What, I’ve wondered, would Tom Sharp make of that temple on the hill, and of the return of the Latter-day Saints to Nauvoo and surrounding areas?  What would he think of the fact that, as I’m told, a Latter-day Saint has restored his home and now occupies it?  Would he be surprised to learn that, to the extent that he’s remembered today at all, it’s largely as a footnote to the story of Joseph and Hyrum Smith?  Would he and the mobs that he helped to incite be astonished to learn that the Church of Jesus Christ of Latter-day Saints now owns Carthage Jail, in which Joseph and Hyrum were martyred, maintaining it as, in a very real sense, a shrine to their memory?  I freely confess that I’m unchristian enough to hope that Sharp and his allies are aware of the return of the Latter-day Saints to Hancock County.

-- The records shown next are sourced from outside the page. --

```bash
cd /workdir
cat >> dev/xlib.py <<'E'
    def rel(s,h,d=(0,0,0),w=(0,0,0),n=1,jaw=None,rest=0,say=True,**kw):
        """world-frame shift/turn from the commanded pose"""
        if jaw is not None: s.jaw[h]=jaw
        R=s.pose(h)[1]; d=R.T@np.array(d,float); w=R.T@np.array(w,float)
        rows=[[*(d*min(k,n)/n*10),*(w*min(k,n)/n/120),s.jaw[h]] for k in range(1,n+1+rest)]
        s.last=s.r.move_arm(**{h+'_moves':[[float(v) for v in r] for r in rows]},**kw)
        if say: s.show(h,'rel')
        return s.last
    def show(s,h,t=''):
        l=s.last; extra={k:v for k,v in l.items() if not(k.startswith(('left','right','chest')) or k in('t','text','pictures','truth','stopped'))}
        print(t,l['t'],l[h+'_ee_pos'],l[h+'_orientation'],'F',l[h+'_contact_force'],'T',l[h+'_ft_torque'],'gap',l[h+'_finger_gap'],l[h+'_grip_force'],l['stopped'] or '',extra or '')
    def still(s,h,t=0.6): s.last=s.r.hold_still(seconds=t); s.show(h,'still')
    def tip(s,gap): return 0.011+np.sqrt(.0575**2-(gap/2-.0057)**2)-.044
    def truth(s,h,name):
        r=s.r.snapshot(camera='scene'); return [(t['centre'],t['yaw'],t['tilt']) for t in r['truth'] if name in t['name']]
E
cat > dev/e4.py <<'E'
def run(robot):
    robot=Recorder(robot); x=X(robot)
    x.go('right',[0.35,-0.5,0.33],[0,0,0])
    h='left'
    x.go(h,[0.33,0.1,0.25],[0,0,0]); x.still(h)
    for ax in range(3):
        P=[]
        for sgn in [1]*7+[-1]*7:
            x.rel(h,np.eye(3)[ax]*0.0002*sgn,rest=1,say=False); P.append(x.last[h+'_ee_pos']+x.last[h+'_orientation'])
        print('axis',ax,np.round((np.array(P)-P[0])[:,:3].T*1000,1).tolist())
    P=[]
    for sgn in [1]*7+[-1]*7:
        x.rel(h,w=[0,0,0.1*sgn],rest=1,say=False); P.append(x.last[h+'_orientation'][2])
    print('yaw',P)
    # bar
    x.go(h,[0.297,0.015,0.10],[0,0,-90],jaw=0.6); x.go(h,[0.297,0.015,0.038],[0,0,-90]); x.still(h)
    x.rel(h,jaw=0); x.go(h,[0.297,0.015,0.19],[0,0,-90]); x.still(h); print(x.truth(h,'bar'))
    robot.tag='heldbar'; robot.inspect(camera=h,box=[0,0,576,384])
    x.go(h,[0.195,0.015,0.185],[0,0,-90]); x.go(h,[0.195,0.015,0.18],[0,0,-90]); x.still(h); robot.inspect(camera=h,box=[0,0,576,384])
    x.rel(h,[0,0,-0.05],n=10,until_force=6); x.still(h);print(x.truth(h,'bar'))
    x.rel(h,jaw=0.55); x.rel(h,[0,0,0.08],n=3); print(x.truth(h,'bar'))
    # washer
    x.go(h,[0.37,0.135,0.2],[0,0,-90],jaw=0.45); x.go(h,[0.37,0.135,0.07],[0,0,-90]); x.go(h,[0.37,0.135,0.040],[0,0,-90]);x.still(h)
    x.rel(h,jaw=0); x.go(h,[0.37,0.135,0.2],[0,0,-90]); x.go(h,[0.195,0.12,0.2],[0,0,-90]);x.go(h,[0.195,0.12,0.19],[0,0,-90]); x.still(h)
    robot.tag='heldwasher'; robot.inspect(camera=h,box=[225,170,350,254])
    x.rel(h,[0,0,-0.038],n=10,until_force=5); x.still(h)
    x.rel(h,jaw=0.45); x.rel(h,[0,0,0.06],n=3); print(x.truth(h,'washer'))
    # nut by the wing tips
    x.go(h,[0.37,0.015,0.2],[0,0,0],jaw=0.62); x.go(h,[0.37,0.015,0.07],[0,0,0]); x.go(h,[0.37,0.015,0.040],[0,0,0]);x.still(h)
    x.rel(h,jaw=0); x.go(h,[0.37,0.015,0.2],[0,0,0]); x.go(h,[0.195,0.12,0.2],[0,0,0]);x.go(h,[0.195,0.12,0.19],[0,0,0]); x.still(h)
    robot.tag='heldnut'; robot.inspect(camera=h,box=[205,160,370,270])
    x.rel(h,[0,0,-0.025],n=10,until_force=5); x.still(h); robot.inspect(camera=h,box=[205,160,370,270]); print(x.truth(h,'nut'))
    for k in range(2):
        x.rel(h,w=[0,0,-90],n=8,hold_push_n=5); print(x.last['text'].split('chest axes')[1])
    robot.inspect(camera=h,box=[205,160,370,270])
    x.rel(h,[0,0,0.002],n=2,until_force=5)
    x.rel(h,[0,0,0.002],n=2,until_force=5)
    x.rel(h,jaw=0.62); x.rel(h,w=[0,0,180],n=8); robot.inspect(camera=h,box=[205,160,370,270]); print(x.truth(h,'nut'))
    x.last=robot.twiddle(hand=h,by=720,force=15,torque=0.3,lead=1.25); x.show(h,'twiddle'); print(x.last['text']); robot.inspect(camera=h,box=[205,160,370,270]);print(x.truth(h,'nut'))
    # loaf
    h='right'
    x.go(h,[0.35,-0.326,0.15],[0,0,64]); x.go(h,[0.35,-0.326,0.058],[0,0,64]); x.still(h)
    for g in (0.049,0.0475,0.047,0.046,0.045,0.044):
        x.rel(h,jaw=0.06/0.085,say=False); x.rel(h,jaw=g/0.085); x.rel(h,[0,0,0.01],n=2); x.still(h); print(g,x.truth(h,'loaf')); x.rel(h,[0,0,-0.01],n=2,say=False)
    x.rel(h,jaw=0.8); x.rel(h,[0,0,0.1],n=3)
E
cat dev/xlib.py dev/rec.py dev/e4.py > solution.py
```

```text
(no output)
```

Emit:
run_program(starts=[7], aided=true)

Could early members of the Church have foreseen that the properties that they were forced to abandon would ever be reacquired and restored?  That, one day, tens of thousands of their fellow Latter-day Saints would come each year to visit Nauvoo, with reverence but also with smiles?  That, to a large extent, it is pilgrims from far away, even from overseas, who patronize the city’s temple?  Arriving in vehicles that would have been inconceivable to the wagon trains and handcart companies of the 1840s and 1850s?  That, thanks to modern technology, many Saints living thousands of miles away, in places of which those early members could scarcely dream, are able to take “virtual tours” of the homes in which the first Latter-day Saints lived and of the streets that they walked?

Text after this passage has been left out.